First, there would a ton of complications, like maybe more water on the atmosphere which is hard to predict the exact effect of. There's also the fact that if ice just didn't float that would mean some very fundamental properties of chemestry itself would have to be different, with limitless implications, making analisys of the consequences pretty much impossible. So perhaps it's easier to imagine water being replaced by some other similar liquid which just doesn't have this property. Similar as in same triple-point, same fusion point, same specific heat, similar densities on some range, etc.

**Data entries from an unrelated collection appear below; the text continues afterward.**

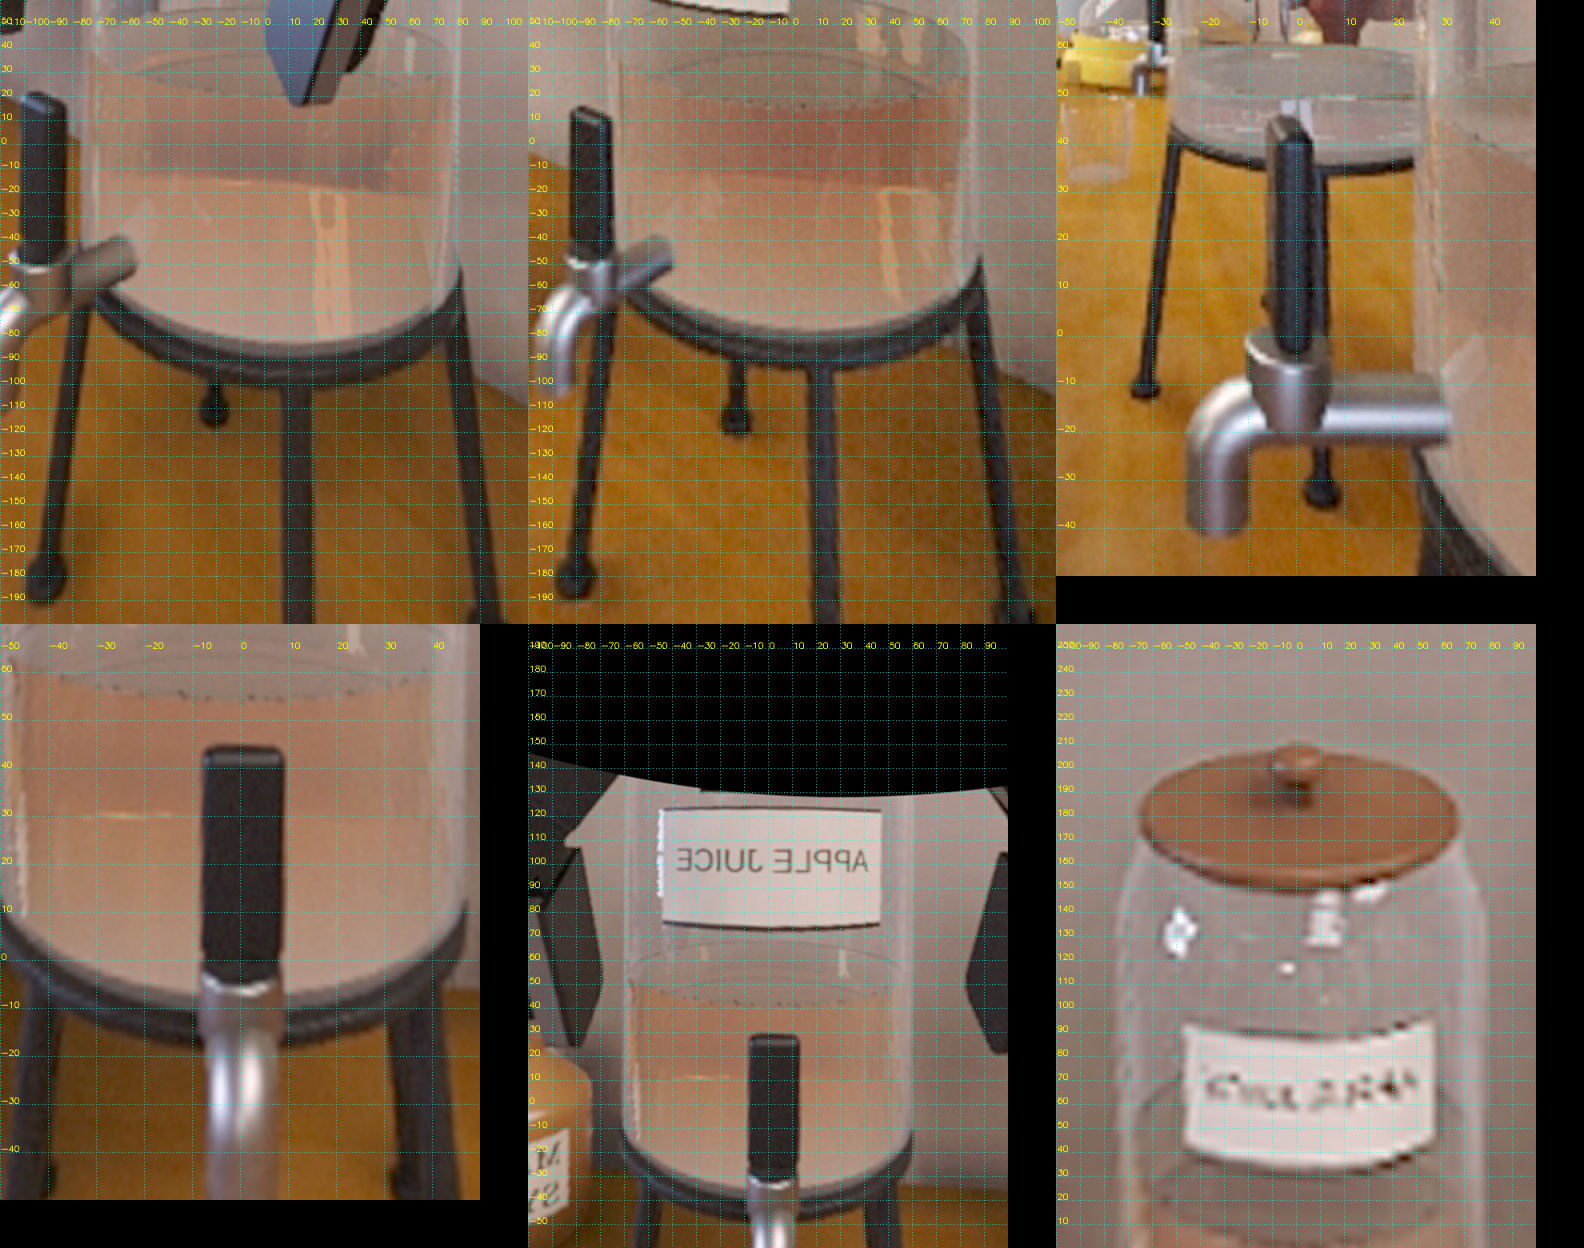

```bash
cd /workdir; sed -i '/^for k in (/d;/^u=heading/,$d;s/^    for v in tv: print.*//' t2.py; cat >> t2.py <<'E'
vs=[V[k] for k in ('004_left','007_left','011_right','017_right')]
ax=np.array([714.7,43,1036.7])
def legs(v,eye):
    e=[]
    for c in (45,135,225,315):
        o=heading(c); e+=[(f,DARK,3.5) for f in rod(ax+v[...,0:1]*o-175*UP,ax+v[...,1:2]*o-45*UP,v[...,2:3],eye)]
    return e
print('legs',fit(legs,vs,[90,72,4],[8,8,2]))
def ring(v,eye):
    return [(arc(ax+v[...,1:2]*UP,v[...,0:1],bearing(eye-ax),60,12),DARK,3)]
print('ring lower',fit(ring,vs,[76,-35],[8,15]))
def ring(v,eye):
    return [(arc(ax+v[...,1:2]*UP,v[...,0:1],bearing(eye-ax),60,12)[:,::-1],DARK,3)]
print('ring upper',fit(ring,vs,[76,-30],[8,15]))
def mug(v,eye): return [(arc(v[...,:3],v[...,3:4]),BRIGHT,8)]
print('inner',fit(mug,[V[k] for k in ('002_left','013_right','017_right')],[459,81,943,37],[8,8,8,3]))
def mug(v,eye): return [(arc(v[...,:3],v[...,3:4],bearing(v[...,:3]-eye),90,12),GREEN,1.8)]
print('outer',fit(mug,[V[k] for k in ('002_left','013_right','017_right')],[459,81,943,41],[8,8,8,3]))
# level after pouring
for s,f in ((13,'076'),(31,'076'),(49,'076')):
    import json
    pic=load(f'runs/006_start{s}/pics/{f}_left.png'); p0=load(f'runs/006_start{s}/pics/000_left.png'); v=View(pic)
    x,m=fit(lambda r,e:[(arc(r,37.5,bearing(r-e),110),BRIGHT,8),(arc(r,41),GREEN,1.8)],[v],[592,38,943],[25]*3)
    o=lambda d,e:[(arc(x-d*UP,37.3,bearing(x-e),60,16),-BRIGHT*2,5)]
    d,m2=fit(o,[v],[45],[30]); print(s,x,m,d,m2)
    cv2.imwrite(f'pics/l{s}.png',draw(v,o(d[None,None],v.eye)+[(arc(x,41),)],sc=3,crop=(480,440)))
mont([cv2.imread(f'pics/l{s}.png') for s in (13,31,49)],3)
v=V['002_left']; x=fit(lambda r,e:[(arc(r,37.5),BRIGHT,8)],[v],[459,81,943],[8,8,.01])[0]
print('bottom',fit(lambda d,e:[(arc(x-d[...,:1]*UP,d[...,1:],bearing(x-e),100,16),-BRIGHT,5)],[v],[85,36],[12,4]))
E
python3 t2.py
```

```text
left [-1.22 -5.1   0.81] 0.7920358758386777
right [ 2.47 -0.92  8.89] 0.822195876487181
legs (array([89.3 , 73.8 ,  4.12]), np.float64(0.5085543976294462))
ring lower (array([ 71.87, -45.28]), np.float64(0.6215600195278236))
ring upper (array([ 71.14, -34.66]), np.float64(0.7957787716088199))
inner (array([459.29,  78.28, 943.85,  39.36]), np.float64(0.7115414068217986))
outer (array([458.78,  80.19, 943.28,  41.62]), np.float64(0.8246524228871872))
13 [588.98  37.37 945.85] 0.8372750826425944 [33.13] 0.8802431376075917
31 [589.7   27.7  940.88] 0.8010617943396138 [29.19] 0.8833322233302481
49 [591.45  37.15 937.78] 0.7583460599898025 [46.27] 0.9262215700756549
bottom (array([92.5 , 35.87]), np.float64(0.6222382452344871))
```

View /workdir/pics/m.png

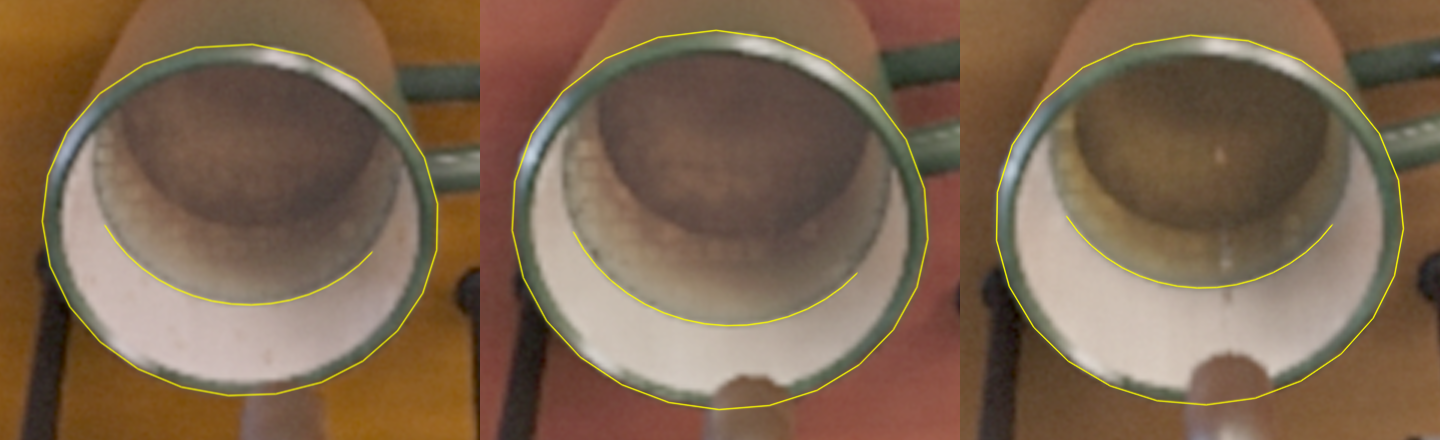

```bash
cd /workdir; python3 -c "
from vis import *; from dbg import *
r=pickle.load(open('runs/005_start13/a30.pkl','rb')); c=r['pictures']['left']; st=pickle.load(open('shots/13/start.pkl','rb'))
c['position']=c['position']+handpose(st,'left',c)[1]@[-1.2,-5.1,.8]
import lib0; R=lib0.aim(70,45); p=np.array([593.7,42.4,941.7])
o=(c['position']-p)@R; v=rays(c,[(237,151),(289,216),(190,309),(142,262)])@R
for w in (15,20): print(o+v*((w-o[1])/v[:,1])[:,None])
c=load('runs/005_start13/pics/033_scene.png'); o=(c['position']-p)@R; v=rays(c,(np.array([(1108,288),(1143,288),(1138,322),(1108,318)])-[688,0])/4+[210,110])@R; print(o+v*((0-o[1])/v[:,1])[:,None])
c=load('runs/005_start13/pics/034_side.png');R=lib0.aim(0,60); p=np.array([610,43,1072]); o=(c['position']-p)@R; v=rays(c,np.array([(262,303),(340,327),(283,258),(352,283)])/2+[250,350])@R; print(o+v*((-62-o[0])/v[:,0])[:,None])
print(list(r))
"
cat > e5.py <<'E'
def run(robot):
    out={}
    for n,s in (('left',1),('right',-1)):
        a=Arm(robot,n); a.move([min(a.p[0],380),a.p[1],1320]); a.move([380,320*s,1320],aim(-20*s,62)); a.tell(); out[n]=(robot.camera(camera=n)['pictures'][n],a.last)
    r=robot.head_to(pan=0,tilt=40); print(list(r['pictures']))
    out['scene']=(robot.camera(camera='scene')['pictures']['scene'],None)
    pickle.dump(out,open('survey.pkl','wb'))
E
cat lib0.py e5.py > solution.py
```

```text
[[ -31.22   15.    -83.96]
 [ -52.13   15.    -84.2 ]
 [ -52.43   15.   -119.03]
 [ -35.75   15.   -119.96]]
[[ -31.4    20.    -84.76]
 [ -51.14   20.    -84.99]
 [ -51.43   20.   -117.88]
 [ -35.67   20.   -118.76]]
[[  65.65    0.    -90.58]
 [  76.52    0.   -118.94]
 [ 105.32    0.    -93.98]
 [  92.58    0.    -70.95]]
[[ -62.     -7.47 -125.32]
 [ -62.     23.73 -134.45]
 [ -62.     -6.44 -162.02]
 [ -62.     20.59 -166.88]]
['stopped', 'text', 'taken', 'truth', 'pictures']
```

Even them, for one, the ocean is a HUGE thermal resovoir and even whithout the floating of ice you'd need to get vast expanses of it down to the cooling point in order to freeze anything (besides shores, that is), and that's quite a bit below the ocean's current mean temperature. Freezing the ocean at warm areas would seem specailly hard. It's not clear to me that the loss of ice caps would be able to do this at all. Also, this would depend a lot on the specifics, but frozen salt "water" tends to loose it's salt content, which would artificially lower ice's density compared to that of "water". This just might be enough to actually form some kind of an ice cap, if thinner, but I have no idea wether this would be the case, and this would need water to already be at a cooling point to even happen. Another point is that ice forming out of the ocean or on shores could "slide" into it way before the ocean had any semblance of a chance of cooling enough, which would create and extra cap. How relevant this might be I don't know.
Even if simply replacing water with such liquid might mean the freezing of the oceans on earth simply making taking planet a little closer to the sun, or near a "warmer" star, or a planet with bigger oceans or different atmosphere or whatever might be ways to make sure the "oceans" don't freeze. We could also just change the specifics of such liquid. So this idea of water, this single mystical molecule, being absolutely essential to life anywhere is very arrogant and not at all based on fact. Hell, life might not even need oceans at all.
I mean, sure, humans wouldn't exist if some other anomalous liquid took the place of water (temperatures would have to be different too and so on). Neither would we exist if ice sunk, but this means absolutelly nothing at all unless you require humans to be the goal of the universe, which is kind of begging the question: saying that a universe meant for the existence of humans has been made so that humans can exist isn't really saying much.